Muzigaba Moise, Van Wyk Brian, Puoane Thandi
Faculty of Community and Health Sciences, School of Public Health, University of the Western Cape.
Afr J Prim Health Care Fam Med. 2018 Jan 30;10(1):e1-e8. doi: 10.4102/phcfm.v10i1.1547.
Despite the widespread implementation of the World Health Organization (WHO) guidelines for the management of severe malnutrition in South Africa, poor treatment outcomes for children under 5 years are still observed in some hospitals, particularly in rural areas.
To explore health care workers' perceptions about upstream and proximal factors contributing to poor treatment outcomes for severe acute malnutrition in two district hospitals in South Africa.
An explorative descriptive qualitative study was conducted. Four focus group discussions were held with 33 hospital staff (senior clinical and management staff, and junior clinical staff) using interview guide questions developed based on the findings from an epidemiological study that was conducted in the same hospitals. Qualitative data were analysed using the framework analysis.

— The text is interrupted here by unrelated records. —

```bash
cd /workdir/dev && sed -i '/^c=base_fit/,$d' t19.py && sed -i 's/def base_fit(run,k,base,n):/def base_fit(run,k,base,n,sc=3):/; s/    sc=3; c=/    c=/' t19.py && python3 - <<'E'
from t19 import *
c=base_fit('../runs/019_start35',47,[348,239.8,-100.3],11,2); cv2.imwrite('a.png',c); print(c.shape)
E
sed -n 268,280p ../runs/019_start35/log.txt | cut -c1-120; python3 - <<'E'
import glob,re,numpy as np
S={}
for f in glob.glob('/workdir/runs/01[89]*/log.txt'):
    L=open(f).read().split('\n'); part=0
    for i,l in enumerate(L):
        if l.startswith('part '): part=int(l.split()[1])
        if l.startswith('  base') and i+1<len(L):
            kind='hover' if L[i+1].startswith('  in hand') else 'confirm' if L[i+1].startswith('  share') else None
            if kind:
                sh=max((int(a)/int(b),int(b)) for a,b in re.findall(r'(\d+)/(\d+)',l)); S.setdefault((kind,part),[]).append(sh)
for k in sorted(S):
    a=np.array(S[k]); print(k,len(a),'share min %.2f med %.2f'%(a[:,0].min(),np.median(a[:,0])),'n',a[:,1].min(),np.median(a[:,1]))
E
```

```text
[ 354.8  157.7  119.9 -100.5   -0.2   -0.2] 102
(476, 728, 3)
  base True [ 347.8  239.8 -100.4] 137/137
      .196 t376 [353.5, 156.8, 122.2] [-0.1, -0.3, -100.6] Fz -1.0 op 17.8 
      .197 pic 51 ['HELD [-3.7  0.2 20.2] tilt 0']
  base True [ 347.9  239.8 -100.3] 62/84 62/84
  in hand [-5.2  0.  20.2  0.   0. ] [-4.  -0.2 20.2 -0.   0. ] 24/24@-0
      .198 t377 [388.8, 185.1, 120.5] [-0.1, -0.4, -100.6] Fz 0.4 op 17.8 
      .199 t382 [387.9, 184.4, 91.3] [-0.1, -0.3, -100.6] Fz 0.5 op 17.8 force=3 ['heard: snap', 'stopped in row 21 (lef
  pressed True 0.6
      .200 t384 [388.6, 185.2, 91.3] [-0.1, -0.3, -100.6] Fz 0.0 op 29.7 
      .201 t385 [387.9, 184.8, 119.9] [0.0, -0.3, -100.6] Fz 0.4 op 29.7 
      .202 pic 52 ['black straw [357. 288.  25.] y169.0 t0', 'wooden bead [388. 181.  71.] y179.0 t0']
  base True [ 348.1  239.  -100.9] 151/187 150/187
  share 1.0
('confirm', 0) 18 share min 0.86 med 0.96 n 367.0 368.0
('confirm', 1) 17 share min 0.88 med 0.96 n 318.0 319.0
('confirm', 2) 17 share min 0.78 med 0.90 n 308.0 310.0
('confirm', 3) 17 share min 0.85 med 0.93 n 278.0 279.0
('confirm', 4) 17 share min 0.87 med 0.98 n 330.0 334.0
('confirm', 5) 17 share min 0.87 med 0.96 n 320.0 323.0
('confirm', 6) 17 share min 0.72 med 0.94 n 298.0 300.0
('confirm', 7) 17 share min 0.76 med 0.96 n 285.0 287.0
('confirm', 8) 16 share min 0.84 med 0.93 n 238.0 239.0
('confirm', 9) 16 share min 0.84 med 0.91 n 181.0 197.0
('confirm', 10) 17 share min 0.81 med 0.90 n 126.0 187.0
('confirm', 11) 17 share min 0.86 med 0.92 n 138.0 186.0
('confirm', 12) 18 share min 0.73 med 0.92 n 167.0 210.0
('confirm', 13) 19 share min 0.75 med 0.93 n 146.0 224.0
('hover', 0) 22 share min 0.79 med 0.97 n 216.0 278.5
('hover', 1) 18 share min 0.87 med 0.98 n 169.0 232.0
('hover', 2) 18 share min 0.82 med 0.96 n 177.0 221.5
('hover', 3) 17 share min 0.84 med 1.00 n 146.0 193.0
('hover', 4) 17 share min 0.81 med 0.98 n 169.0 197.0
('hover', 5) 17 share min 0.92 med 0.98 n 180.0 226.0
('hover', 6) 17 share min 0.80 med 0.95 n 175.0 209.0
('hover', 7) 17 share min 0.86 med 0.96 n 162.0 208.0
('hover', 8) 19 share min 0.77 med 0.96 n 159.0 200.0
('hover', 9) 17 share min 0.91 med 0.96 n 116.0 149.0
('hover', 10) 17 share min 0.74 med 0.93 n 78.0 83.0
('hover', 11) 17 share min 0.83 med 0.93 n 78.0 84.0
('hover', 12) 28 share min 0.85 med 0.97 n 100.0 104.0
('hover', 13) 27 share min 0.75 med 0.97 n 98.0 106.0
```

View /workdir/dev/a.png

Most respondents believed that critical illness, which was related to early and high case fatality rates on admission, was linked to a web of factors including preference for traditional medicine over conventional care, gross negligence of the child at household level, misdiagnosis of severe malnutrition at the first point of care, lack of specialised skills to deal with complex presentations, shortage of patient beds in the hospital and policies to discharge patients before optimal recovery. The majority believed that the WHO guidelines were effective and relatively simple to implement, but that they do not make much difference among severe acute malnutrition cases that are admitted in a critical condition. Poor management of cases was linked to the lack of continuity in training of rotating clinicians, sporadic shortages of therapeutic resources, inadequate staffing levels after normal working hours and some organisational and system-wide challenges beyond the immediate control of clinicians.

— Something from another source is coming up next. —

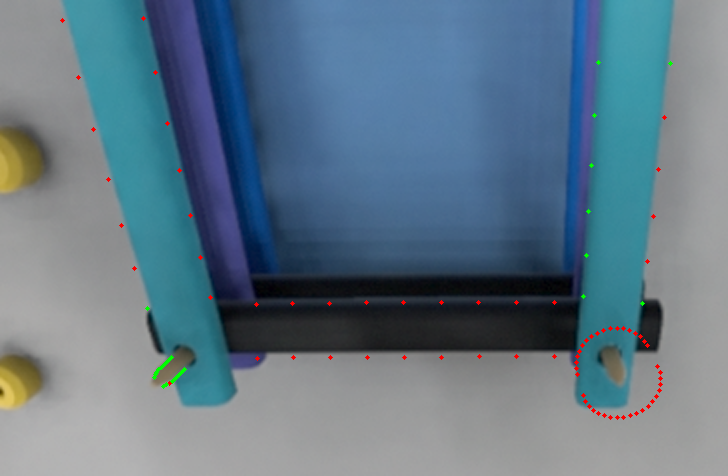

Findings from this study suggest that effective management of paediatric severe acute malnutrition in the study setting is affected by a multiplicity of factors that manifest at different levels of the health system and the community. A verificatory study is encouraged to collaborate these findings.

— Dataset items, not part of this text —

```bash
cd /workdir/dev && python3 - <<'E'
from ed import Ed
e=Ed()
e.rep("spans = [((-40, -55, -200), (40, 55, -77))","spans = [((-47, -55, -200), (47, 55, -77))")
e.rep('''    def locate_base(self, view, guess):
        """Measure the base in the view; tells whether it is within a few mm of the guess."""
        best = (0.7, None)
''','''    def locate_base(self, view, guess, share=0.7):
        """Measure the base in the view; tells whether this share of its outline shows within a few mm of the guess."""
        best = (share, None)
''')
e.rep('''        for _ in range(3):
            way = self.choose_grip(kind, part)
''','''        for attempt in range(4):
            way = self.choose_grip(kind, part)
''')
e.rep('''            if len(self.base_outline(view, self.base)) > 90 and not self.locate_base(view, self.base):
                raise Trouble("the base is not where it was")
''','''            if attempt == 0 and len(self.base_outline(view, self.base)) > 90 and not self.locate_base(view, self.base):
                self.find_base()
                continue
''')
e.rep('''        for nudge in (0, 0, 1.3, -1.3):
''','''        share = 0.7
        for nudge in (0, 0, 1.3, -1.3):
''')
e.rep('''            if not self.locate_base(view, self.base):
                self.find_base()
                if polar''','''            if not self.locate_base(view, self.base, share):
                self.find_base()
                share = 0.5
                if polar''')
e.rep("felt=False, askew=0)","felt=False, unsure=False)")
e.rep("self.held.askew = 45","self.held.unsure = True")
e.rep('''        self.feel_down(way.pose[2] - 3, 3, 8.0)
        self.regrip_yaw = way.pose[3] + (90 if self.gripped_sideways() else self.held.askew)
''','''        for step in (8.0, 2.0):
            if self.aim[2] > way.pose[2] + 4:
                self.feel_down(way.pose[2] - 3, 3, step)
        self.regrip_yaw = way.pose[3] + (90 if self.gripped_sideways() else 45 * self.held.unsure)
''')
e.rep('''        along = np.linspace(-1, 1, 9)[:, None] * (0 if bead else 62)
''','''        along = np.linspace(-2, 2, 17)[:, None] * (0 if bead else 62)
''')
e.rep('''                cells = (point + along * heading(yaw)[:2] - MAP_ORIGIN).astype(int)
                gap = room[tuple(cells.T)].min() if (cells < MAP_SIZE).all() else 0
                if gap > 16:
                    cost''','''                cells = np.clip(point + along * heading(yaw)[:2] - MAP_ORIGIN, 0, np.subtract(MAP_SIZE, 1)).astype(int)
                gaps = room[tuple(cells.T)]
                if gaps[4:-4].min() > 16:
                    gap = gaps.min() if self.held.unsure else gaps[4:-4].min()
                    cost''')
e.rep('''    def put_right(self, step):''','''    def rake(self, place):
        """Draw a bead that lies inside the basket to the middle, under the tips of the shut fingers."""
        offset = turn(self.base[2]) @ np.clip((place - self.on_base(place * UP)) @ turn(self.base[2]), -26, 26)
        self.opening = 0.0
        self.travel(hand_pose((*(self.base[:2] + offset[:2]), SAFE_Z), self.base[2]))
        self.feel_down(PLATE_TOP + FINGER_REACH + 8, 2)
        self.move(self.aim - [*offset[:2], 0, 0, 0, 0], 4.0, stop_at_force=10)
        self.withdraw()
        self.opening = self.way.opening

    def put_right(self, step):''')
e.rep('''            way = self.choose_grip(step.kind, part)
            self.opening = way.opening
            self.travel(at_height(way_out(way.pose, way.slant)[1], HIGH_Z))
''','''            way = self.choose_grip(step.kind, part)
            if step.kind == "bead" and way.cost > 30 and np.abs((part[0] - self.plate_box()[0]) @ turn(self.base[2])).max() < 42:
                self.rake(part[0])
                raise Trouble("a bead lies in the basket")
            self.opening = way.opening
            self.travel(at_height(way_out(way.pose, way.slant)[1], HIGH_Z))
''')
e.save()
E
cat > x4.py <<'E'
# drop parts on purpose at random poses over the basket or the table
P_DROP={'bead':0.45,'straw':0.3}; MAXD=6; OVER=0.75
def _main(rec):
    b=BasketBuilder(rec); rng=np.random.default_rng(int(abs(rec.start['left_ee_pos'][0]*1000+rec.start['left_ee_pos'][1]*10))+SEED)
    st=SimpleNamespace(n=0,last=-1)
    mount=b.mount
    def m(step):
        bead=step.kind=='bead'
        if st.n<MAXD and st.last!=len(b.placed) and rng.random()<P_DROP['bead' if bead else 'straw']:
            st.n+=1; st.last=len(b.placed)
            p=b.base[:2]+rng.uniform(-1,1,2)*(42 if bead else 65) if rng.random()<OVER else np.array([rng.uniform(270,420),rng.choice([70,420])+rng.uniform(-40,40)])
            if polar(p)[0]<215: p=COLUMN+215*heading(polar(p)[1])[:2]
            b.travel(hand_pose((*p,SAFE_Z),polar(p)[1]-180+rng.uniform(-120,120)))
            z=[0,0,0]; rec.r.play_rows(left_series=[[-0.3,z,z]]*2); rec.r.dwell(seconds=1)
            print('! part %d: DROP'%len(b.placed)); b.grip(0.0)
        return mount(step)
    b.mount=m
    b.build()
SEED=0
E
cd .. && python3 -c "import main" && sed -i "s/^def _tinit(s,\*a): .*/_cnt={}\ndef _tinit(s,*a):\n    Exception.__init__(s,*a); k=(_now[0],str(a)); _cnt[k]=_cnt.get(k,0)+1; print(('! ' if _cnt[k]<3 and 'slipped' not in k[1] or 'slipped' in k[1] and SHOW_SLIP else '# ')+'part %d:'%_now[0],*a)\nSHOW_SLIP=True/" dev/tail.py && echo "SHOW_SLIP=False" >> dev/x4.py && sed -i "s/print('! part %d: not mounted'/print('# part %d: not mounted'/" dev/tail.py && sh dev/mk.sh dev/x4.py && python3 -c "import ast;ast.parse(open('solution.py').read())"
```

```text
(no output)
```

尽管世界卫生组织(WHO)关于严重营养不良管理的指南在南非广泛实施,但在一些医院,尤其是农村地区,仍观察到5岁以下儿童的治疗效果不佳。
探讨南非两家地区医院医护人员对导致严重急性营养不良治疗效果不佳的上游和近端因素的看法。
进行了一项探索性描述性定性研究。使用基于在同一家医院进行的流行病学研究结果制定的访谈指导问题,与33名医院工作人员(高级临床和管理人员以及初级临床工作人员)进行了四次焦点小组讨论。使用框架分析法对定性数据进行分析。
大多数受访者认为,与入院时早期和高病死率相关的危重病与一系列因素有关,包括偏爱传统医学而非常规护理、家庭层面严重忽视儿童、在最初治疗点对严重营养不良的误诊、缺乏处理复杂病情的专业技能、医院病床短缺以及在患者未完全康复前的出院政策。大多数人认为WHO指南有效且相对易于实施,但对于病情危急入院的严重急性营养不良病例,这些指南并没有太大作用。病例管理不善与轮转临床医生培训缺乏连续性、治疗资源偶尔短缺、正常工作时间后人员配备不足以及一些临床医生无法直接控制的组织和全系统挑战有关。
本研究结果表明,在研究环境中,小儿严重急性营养不良的有效管理受到在卫生系统和社区不同层面表现出来的多种因素的影响。鼓励进行验证性研究以证实这些发现。